Domination goal was obtain 66% of all world population, and territory.
Conquest goal to achieve total domination, 100% of population and territory.

Anyway, this is slighltly off the OP argument on retention of pre Age-switch civs into the next era.
So to take it back on the line, it should be what if your civ is NEAR one of those goals, what would happen to your cities, would
be a better argument.
 
I think if you intend to end the game in Antiquity, you choose to play a one era game when starting and get the appropriate victory conditions for that age. It might be that these are the same as the legacy path goals, but we don't know.
 
I think he's meaning we evolved from fish naturally over time, rather than there being some overnight intervention like an alien genetics programme or something that acted as an era transition from when we were fish to when we became humans.

However, I love your post, it's truly mad and I'm here for it. I want all of what you've said in Civ 😁

And I think @notNamed is not entirely correct either, as we are as much ancient fish as some modern fish are by ancestry and indeed genetics.
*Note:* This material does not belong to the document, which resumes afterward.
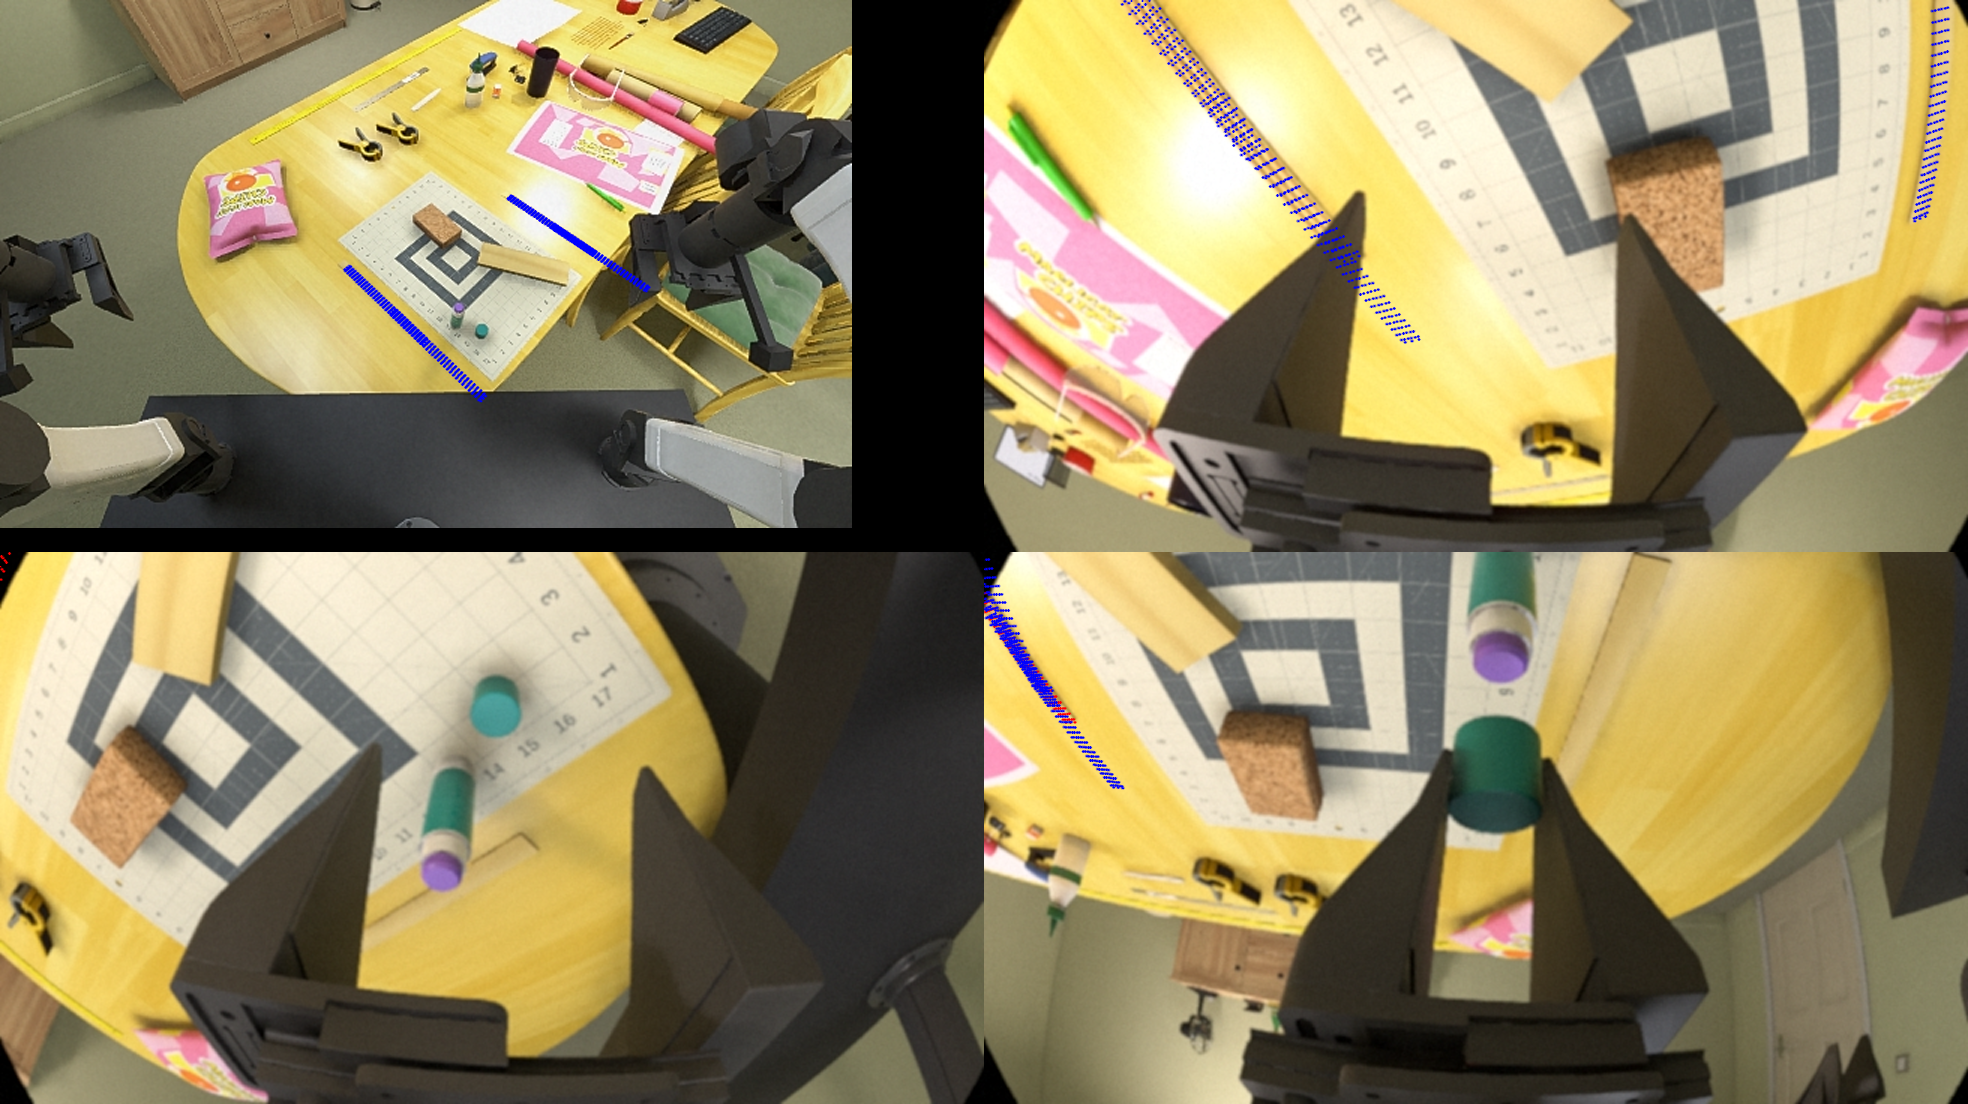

Technically, we are both fish and human by taxonomy, but the bit that matters really for a conversation is the frame of reference we are using, and rarely is there a frame of reference that comes up outside of geological ancestry where its useful to describe humans as fish.
Oh well, look up Andy Hall, I just like him, think there is much more to ancient myths than just lore.
 
Humankind figured out how the player could keep their culture. I don't see why Civ7 couldn't do the same.

I would love the option to bring my Civ into the next Era. As a balancing act, since in the new era your old Civ won't have any buildings and bonuses, you instead get increased XP for commanders and your leader, sort of playing on the idea that your long age civilization is now a well oiled machine.
 
Humankind figured out how the player could keep their culture.
I'm skeptical it made it viable. Granted, I played about four games of Humankind before uninstalling it and never looking back, but I never found the option tempting. Also, HK's solution of giving bonus fame points wouldn't apply to Civ7.